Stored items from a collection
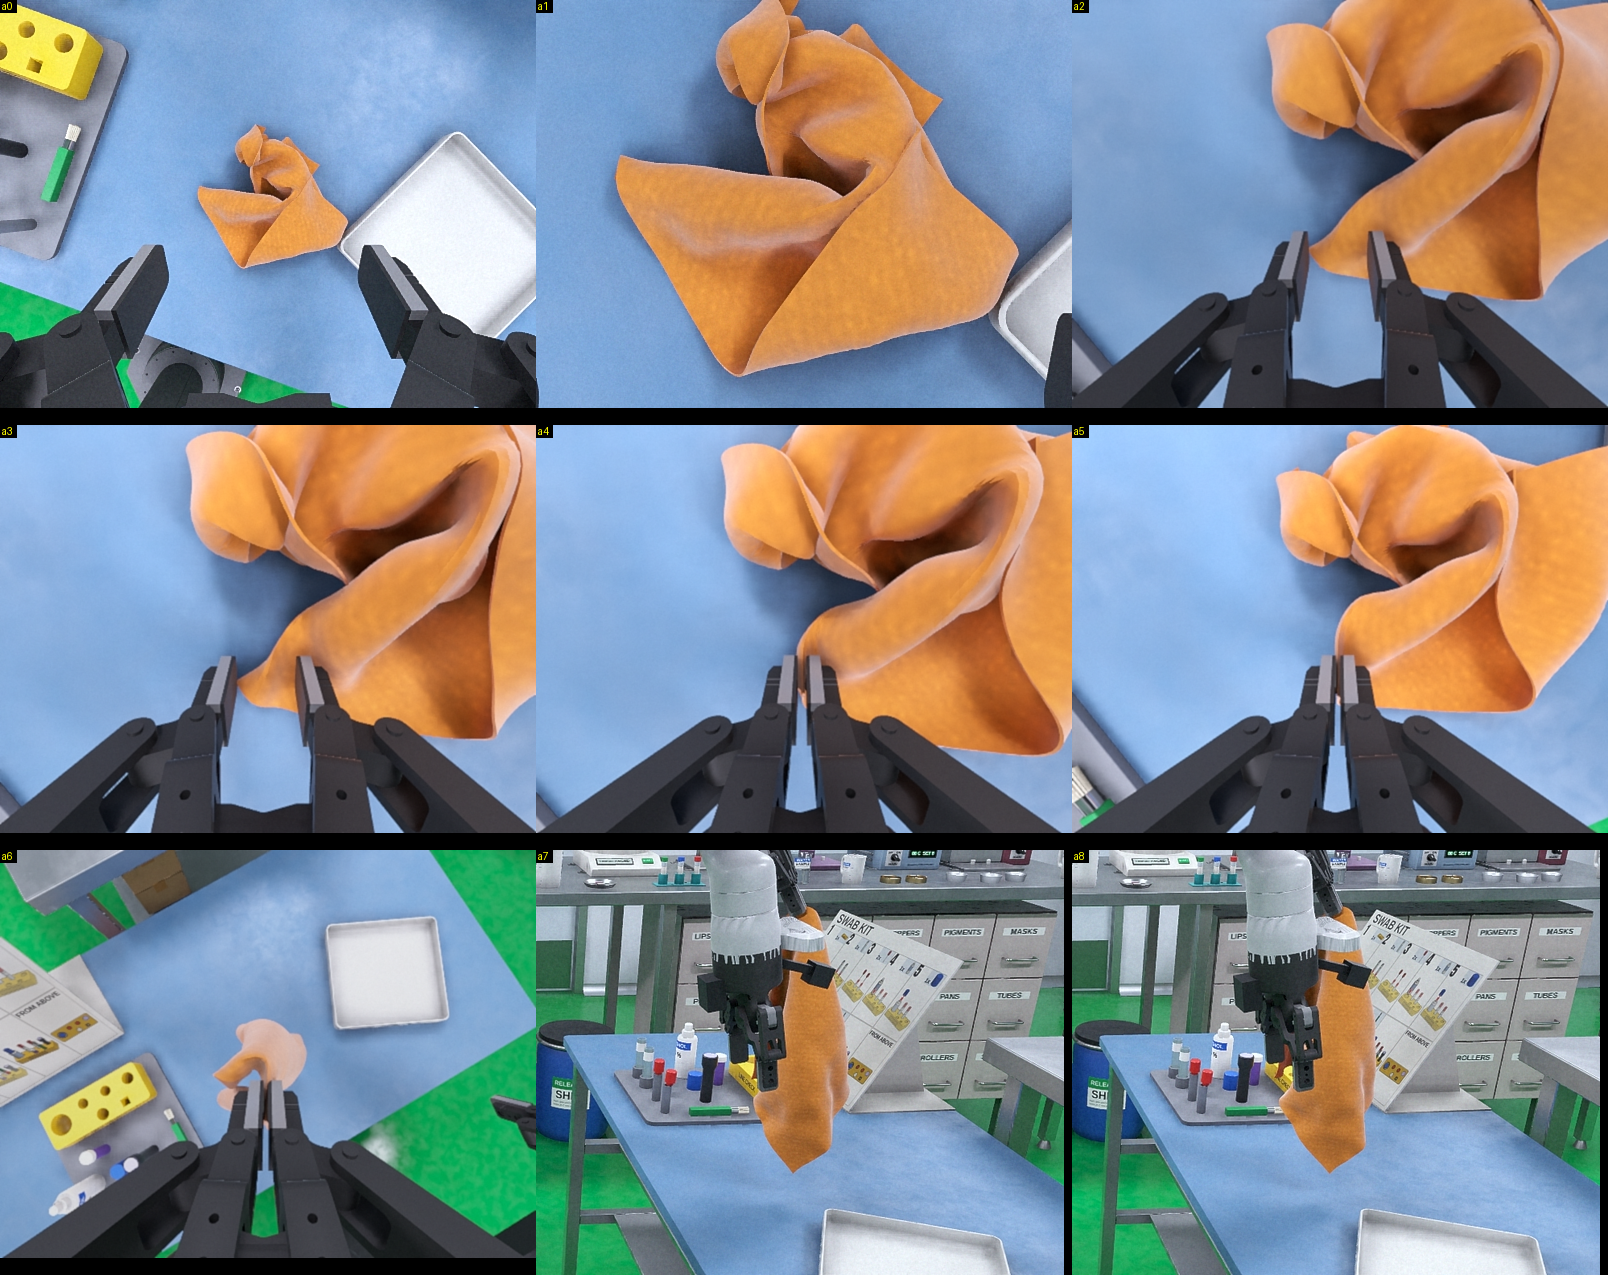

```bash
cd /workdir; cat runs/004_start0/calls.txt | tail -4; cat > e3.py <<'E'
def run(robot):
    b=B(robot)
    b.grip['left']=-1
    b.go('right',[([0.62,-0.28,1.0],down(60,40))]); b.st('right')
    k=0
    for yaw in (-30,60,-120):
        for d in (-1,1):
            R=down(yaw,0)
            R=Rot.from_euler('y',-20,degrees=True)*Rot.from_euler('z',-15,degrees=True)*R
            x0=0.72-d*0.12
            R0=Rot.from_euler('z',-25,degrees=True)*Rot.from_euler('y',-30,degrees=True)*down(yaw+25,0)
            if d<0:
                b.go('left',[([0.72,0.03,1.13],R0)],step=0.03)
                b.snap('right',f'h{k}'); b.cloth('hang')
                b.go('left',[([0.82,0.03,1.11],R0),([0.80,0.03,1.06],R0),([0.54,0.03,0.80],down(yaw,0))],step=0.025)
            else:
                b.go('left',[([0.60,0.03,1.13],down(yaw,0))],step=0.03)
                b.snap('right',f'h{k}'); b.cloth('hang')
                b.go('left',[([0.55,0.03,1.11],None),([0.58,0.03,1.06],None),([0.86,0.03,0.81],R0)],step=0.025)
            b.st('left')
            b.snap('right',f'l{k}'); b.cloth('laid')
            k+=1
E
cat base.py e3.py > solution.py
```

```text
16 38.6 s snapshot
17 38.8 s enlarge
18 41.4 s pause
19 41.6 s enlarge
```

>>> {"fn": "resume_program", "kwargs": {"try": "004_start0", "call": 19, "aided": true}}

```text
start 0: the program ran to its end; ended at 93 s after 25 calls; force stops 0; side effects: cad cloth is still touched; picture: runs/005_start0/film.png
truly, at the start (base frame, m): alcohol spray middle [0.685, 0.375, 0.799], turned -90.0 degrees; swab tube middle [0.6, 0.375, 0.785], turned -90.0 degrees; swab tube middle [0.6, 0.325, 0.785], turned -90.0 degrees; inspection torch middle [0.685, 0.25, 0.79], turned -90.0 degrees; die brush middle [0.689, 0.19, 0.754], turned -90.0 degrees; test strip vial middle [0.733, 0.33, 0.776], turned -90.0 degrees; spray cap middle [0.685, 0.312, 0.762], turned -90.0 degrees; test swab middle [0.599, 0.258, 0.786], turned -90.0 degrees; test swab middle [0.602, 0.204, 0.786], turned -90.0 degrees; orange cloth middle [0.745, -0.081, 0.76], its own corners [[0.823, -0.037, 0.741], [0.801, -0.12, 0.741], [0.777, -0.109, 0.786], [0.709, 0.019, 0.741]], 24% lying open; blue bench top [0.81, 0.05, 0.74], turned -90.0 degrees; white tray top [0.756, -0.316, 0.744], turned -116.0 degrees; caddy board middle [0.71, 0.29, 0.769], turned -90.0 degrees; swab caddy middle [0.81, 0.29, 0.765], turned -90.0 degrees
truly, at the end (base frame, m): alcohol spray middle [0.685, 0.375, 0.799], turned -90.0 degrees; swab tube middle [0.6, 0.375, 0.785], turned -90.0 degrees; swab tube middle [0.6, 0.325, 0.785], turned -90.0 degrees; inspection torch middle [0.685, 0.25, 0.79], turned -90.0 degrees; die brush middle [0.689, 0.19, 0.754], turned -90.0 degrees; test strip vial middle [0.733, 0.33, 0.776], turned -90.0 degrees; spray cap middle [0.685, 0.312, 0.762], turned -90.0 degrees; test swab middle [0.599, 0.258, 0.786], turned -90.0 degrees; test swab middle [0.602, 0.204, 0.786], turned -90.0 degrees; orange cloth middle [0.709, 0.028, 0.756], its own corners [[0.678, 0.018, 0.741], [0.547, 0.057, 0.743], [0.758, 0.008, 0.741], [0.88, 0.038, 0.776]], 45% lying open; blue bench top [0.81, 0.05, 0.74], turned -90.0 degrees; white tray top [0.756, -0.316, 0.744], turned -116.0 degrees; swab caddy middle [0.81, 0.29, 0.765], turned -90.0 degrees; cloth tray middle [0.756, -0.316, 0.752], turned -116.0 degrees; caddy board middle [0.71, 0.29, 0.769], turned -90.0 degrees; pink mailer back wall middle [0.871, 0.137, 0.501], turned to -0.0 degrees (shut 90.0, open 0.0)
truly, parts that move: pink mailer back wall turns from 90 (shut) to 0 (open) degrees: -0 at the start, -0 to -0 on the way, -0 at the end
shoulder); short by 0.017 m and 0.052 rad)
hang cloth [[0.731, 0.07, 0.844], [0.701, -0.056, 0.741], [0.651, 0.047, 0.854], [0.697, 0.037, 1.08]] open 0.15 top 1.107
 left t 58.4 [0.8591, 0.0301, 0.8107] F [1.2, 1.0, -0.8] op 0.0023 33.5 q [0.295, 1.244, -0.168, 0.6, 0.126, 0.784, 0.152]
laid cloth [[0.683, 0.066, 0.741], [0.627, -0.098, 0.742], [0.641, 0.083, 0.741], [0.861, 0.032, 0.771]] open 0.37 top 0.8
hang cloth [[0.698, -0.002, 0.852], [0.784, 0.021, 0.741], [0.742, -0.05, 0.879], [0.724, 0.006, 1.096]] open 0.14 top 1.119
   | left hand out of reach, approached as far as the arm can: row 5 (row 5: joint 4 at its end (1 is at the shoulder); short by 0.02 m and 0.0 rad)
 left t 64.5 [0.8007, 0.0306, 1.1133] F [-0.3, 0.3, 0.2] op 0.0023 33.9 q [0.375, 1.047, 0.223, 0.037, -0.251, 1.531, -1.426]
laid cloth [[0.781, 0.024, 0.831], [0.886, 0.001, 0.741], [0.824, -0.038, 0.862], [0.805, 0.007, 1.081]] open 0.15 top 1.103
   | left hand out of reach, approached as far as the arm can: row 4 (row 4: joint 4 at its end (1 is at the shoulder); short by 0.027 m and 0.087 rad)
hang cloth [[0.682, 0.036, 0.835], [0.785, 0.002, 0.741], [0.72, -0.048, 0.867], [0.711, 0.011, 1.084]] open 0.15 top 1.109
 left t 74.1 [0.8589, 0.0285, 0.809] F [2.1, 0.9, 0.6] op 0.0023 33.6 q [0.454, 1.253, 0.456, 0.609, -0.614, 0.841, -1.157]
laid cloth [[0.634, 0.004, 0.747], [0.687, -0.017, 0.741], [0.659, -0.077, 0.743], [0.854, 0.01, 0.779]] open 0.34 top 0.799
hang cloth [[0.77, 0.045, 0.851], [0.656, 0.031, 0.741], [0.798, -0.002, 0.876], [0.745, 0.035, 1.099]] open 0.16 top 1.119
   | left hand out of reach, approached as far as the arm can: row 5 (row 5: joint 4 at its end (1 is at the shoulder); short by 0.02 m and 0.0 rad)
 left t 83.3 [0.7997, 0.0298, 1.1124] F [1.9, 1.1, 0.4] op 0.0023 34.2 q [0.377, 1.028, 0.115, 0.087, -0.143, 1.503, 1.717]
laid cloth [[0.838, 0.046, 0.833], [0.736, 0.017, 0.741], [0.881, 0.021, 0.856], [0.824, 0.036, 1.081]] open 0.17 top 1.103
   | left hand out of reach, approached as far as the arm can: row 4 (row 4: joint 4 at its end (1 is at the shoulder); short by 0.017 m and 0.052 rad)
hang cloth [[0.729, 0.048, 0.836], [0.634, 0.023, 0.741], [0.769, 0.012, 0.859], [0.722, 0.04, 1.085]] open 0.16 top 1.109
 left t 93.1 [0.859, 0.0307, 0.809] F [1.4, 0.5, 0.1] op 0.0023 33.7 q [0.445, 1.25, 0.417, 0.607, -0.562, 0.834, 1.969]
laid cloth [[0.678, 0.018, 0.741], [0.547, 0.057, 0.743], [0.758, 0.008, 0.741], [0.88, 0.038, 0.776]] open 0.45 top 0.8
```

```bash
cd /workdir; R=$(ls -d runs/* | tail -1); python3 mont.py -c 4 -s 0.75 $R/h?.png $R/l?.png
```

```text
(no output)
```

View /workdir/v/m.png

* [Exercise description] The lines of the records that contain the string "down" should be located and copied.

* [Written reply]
    b.go('right',[([0.62,-0.28,1.0],down(60,40))]); b.st('right')
            R=down(yaw,0)
            R0=Rot.from_euler('z',-25,degrees=True)*Rot.from_euler('y',-30,degrees=True)*down(yaw+25,0)
                b.go('left',[([0.82,0.03,1.11],R0),([0.80,0.03,1.06],R0),([0.54,0.03,0.80],down(yaw,0))],step=0.025)
                b.go('left',[([0.60,0.03,1.13],down(yaw,0))],step=0.03)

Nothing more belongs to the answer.